Et puis comme à New York, à Barcelone, ou à Paris, j'ai aimé regarder les gens, et je les ai trouvé vraiment intéressant, ces gens.  De toute façon quand je vais à des expositions, je passe surtout mon temps à tendre l'oreille, à bien regarder comment celui là regarde le tableau plein d'émotions. Bourdieu a dû faire un peu comme ça, dans les musées. En fait personne n'arrive vaiment à se dire qu'on va finir par arrêter l'art, parce qu'on pense que ca veut dire à peu près la fin du monde, la fin de l'homme.
J'y ai pensé quelqus mois plus tard, et je me suis dit que les gens aimait le trash, la violence et la mort, quand ils sont dans le cocon de l'oeuvre. Et depuis je n'aiplus peur de rien, et ce qu'on appelait nonchalence ou laisser aller dans mes textes, on nomme ça maintenant liberté

la lune infernale a pris le pas sur l'homme
débordé et noyé par les vents tout puissants
silencieux et méchants, mauvais comme
le coeur blessé de l'artiste

et les bars de Valence crépitent dans l'été
on y boit de l'absinthe, on y fume des herbes
et ces deux là qui viennent se sentent vraiment biens
au milieu de la nuit, ivres et excités

Ils existent enfin de manière certaine
ils ont vomi le rapport à toute actualité
et sont intemporels
dans leur neuve amitié

et s'abreuvent aux canettes, offrandes provinciales
que quelques jeunes errants
lâche comme des traces
dans les ventres percés comme la fusée
sait vite percer l'espace

et les sexes des filles commencent à monter
à leur narines enfin décomplexées
de l'orgueil de l'art et de la société
ils n'écrivent plus depuis longtemps

car ils ont renoncé
à ce fameux combat, cette grande idiotie
ils ont fait une croix
sur la vie de contrainte


L'un regarde l'autre
dans le noir des non sens
et comprend très bien
qu'il va finir par perdre

ce qui restait de lui
dans le petit bruit
de mort de l'aube qui se lève
Nous l'aurons traversé
aussi mal que l'histoire

ce bel anniversaire
cette bonne vieille blague
l'enterrement de jeunesse
la maison qui t'attend
le salariat d'esclave
et cette vieille amoureuse
cette grande compagne
pour qui deux compagnons ont décidé de vivre







Elle a mis sa main sur ma braguette et j’étais tout bizarre.

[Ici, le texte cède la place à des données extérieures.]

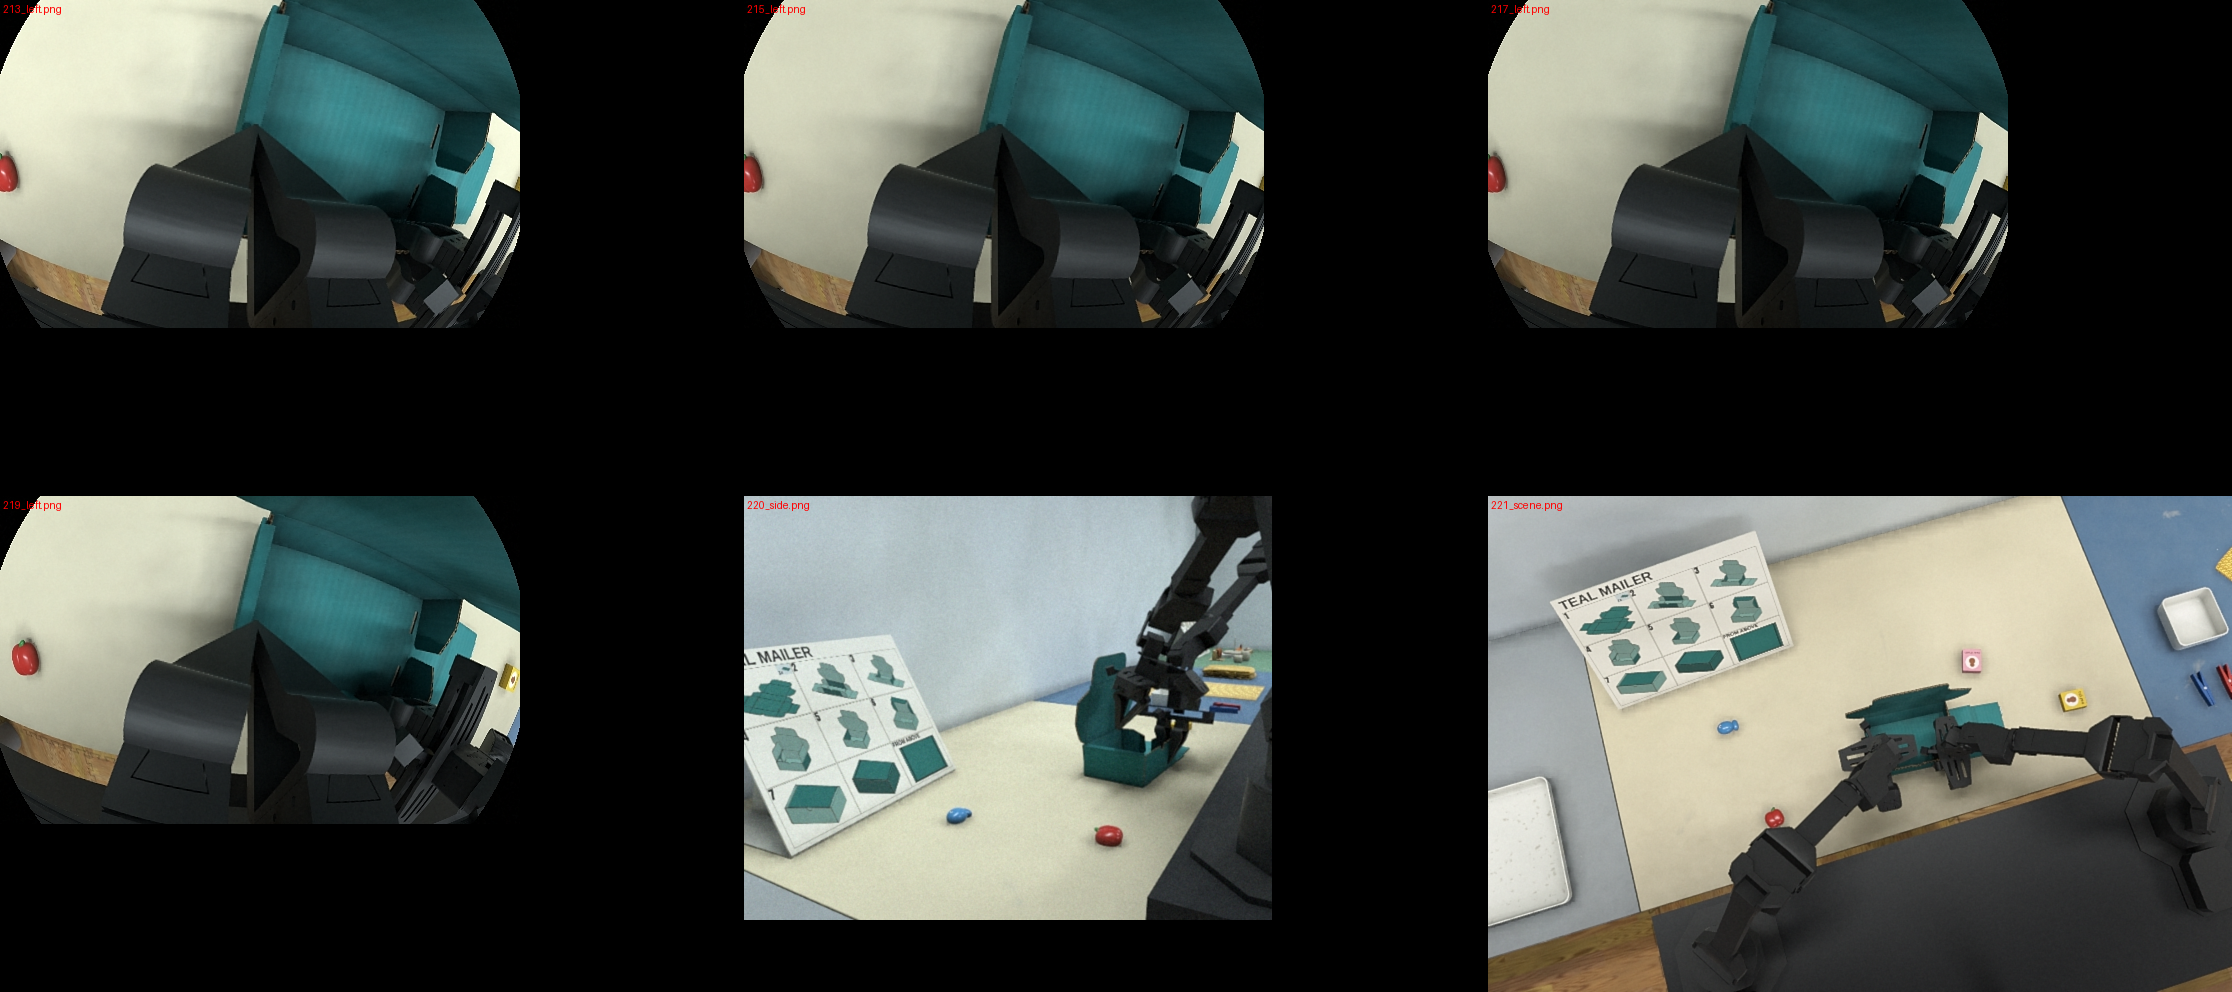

Avec les filles, je le répète, je n’ai pas eu un succès fou jusqu’à présent. Je ne suis pas moche, j’ai même un visage bien et un physique correct, mais je n’ai pas trop le sex appeal, le truc qui les tombe toute quoi, je ne dois pas avoir les yeux qui comme on pourrait dire, sentent la chatte, mais ce doit aussi être la manière dont je me représente les choses, je ne sais pas trop, et puis mon intention n’est pas au départ de collectionner les femmes, parce que chaque séparation veut dire une douleur supplémentaire. Et puis j’ai tendance à négliger mon apparence physique, entre autres choses. Le fait est que l’occasion s’est présentée, et je n’ai pas trop hésité, enfin je n’ai pas eu le choix. Mon fantasme était là tout cuit. J’allais confronter la réalité avec la longue préparation de mes fantasmes et de mes désirs. Alors c’était marrant, et moi j’étais comme dans un état de grâce, je me demande même si à un moment je ne me suis pas dit qu’enfin, j’avais bien fait de ne pas me suicider, ou de faire des conneries comme de me piquer avec une seringue d’héroïne, ce qui m’a toujours beaucoup tenté, ou bien draguer une nana de 16 ans, mais quoi, je ne suis pas assez artiste. J’avais bu juste ce qu’il fallait pour bander comme il faut, tranquillement, même plutôt bien. Bander c’est une inquiétude, ça ne devrait pas, c’est une inquiétude quand même. Je suis un paysan, mes grands parents avaient un élevage de cochons. Mon père qui était le second fils, a fait de l’informatique et m’a passé le virus. Il s’est mis en ménage avec une belle infirmière de qui il a divorcé et qui est morte et qui est ma mère. C’est la douleur de ma vie. J’ai pleuré quelque jours, et je me suis dit depuis que je serai toujours un peu triste, qu’il me manquerait toujours quelque chose. Finalement, plus je vis, plus je me dis que ce monde est cruel et je pense vraiment que la mort en constituant la fin et le repos éternel, n’est pas à craindre, c’est même l’idéal et mes seules inquiétudes à ce sujet concernent l’utopie qui se profile à travers elle, l’utopie du repos éternel, et donc de l’éternité

"les livres, c'est un truc de paysan, ou de campagnard, c'est Truffaut qui m'a fait penser à ça. moi je n'ai pas été publié pendant longtemps parce que je n'avais pas vraiment le temps de peaufiner. C'est bizarre que Zoo soit sorti le premier car ce n'est pas moi qui l'ai terminé, il ont été à trois ou quatre chez L.., ils y ont travailler six mois, quelques heures par jours, ce qui moi m'était impossile avec mon job
j'ai vite compris que la littérature n'échappait pas à la vulgarité suprême...ce qu'on appelle de manière cavalière la réalité,la poésie du quotidien, etc. 
souvent je me suis interrogé sur ma plus value, sur ce que j'avais de plus ou de moins que les autres, et puis j'ai aussi mis du temps à comprendre ce que je dois bien garder secret,"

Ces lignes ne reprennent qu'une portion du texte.